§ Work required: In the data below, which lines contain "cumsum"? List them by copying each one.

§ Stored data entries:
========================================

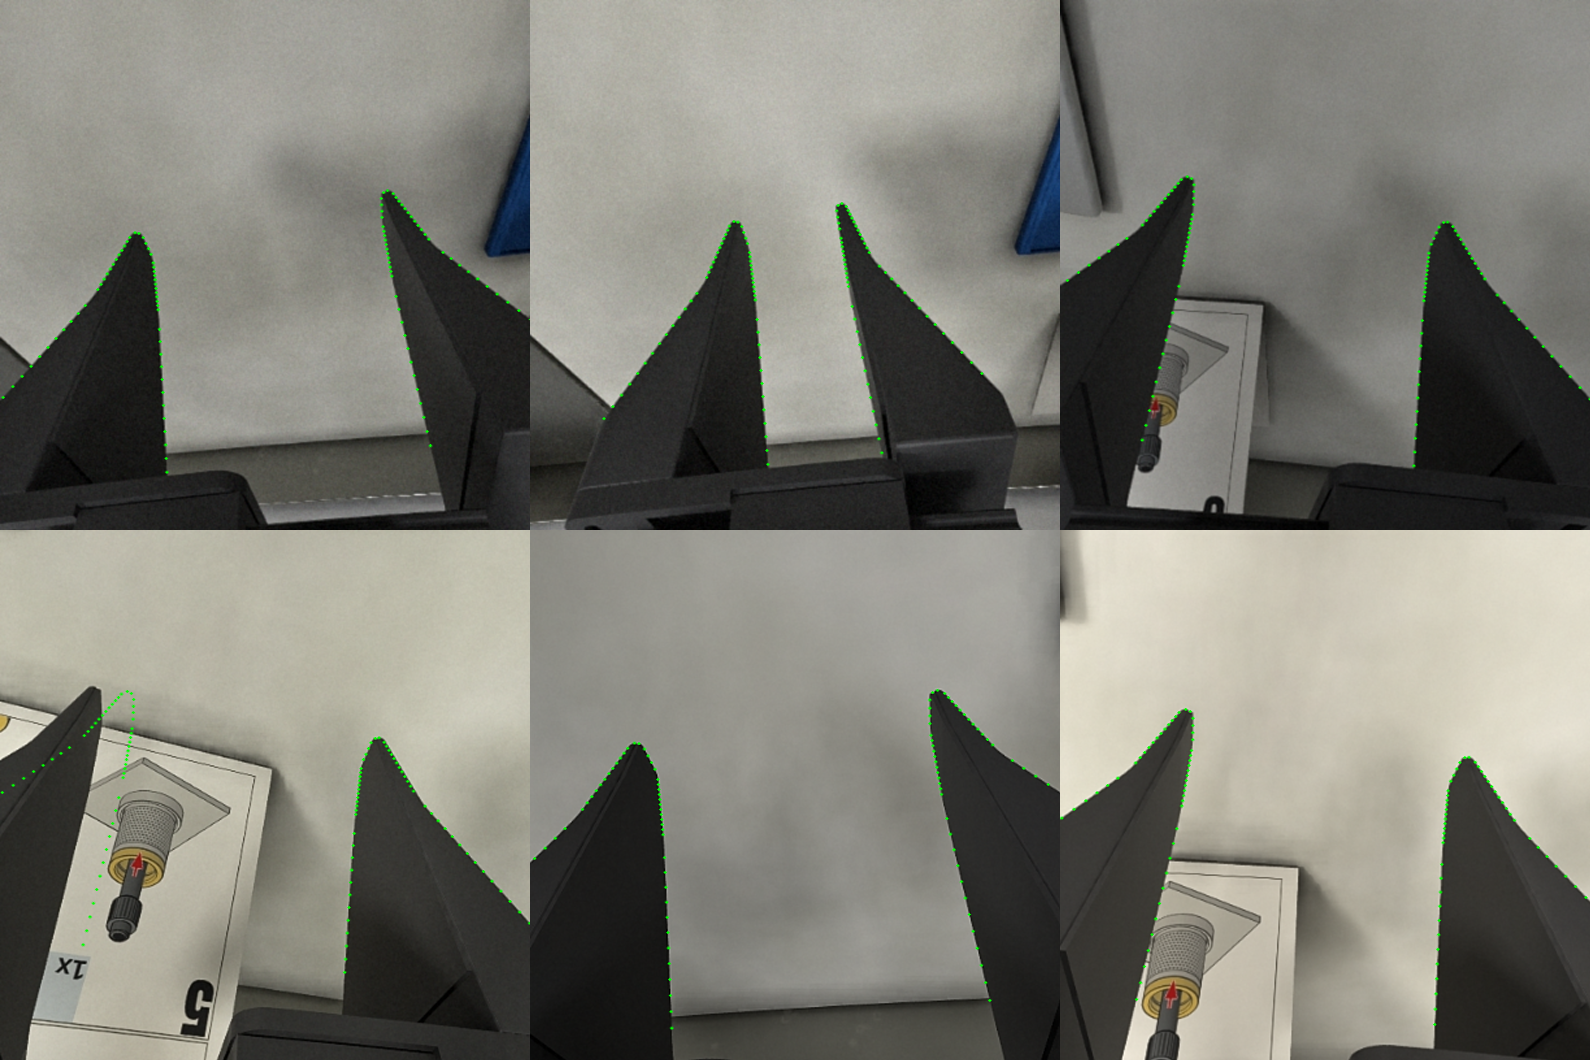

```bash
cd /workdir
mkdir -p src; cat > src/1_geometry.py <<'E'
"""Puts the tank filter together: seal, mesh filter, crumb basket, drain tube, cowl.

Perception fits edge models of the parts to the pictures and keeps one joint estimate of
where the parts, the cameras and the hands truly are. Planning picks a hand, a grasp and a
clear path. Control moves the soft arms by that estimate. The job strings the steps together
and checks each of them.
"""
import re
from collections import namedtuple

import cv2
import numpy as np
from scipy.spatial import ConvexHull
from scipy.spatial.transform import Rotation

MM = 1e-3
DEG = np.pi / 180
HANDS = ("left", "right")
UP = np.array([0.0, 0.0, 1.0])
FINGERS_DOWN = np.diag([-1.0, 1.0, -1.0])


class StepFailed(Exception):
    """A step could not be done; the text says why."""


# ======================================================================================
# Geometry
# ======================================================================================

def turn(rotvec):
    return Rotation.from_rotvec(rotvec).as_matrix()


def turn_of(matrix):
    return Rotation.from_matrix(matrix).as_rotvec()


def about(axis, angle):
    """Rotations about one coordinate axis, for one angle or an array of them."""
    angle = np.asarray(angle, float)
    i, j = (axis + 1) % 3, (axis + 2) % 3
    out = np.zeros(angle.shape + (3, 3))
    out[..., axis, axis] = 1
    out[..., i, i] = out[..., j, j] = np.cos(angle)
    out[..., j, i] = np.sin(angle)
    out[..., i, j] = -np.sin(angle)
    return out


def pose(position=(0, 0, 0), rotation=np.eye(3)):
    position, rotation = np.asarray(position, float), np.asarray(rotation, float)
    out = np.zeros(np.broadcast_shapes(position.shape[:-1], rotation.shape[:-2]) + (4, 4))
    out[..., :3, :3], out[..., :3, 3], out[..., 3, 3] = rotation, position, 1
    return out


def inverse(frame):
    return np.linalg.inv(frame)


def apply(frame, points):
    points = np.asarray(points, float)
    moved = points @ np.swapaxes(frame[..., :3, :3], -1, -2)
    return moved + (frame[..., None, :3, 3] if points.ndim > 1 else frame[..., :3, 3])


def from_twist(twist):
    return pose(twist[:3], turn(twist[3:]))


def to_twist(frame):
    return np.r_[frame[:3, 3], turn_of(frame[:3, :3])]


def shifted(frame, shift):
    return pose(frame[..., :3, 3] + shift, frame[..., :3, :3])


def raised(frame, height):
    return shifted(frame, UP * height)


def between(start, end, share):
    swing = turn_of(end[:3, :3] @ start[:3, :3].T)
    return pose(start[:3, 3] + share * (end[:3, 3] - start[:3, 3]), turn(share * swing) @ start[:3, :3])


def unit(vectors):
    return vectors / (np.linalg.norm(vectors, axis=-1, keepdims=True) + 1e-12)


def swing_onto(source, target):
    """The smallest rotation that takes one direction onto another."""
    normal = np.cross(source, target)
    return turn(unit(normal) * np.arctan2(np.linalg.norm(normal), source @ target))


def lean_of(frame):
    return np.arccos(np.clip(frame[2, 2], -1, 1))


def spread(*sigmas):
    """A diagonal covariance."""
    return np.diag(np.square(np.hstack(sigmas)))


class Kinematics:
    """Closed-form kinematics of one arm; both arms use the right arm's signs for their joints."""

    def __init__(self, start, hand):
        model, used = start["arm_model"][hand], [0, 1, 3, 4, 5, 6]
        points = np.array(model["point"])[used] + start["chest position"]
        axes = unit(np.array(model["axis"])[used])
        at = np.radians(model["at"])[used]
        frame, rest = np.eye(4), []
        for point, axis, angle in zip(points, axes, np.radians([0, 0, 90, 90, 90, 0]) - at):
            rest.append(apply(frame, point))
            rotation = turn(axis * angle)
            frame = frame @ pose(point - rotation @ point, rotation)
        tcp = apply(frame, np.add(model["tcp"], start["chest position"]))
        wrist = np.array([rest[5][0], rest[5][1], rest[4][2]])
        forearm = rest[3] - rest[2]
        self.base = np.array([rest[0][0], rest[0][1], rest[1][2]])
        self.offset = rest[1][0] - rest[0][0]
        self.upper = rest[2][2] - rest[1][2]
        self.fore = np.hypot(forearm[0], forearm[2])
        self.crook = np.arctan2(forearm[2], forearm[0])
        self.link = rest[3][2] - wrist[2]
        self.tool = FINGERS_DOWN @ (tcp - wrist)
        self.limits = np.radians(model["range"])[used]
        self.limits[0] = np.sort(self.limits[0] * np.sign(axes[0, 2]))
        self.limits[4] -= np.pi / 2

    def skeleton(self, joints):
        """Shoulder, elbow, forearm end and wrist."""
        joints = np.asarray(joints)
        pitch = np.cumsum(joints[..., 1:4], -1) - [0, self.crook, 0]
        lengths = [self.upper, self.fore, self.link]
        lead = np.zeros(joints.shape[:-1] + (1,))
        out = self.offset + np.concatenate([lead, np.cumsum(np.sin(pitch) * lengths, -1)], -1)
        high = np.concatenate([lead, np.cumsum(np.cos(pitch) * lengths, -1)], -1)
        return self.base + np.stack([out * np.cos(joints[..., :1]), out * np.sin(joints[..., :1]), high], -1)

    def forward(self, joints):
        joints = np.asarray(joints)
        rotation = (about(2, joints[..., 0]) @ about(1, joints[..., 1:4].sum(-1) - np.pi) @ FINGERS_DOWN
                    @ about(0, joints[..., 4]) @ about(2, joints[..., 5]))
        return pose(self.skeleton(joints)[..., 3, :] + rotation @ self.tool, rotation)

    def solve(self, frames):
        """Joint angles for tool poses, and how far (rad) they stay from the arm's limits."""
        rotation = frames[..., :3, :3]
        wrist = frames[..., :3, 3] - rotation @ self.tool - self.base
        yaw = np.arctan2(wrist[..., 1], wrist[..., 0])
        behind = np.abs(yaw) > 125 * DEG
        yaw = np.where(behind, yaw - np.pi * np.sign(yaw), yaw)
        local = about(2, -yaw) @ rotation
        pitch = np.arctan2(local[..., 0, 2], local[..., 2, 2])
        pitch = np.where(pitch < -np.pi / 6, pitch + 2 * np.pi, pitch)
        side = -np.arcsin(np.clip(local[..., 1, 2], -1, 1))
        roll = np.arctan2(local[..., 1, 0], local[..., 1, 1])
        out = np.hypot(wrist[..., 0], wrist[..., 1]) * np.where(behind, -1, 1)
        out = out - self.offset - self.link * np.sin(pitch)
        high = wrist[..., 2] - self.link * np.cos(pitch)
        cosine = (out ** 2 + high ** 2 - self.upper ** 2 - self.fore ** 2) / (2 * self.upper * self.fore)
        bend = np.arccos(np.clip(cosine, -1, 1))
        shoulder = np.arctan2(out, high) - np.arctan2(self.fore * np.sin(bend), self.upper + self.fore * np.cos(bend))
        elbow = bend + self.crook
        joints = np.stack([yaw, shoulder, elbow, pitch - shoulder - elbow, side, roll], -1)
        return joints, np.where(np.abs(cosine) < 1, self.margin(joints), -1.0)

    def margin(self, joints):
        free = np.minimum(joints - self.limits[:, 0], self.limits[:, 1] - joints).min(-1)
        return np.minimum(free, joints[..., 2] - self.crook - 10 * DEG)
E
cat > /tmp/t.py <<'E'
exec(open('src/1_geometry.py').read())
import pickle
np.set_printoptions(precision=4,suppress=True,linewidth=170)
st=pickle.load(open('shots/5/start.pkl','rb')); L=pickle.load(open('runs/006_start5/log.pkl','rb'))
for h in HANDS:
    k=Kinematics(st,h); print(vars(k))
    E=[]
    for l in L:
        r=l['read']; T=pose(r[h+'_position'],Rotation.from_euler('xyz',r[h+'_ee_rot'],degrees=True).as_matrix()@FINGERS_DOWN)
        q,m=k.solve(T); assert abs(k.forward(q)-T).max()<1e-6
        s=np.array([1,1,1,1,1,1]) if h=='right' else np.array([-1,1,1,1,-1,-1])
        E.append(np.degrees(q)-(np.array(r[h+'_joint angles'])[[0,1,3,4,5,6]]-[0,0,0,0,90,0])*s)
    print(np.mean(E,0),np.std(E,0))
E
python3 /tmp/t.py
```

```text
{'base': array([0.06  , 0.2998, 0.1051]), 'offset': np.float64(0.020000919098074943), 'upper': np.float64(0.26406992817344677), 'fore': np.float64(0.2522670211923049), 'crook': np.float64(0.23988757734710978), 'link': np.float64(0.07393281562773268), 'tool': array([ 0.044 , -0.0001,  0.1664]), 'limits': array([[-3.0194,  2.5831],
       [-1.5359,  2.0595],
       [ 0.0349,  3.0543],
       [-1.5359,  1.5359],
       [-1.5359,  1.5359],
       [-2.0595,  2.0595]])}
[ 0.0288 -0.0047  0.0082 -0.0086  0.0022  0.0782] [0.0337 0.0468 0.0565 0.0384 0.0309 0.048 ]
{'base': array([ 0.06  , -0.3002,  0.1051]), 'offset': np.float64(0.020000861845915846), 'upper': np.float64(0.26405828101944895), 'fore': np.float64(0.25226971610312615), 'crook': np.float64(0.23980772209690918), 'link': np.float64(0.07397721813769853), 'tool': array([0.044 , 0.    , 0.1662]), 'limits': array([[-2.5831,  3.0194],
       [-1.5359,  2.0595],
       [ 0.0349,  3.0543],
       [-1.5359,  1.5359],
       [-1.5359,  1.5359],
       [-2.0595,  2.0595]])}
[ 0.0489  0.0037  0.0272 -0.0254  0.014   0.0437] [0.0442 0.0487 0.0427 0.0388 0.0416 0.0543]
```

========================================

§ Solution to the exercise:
        pitch = np.cumsum(joints[..., 1:4], -1) - [0, self.crook, 0]
        out = self.offset + np.concatenate([lead, np.cumsum(np.sin(pitch) * lengths, -1)], -1)
        high = np.concatenate([lead, np.cumsum(np.cos(pitch) * lengths, -1)], -1)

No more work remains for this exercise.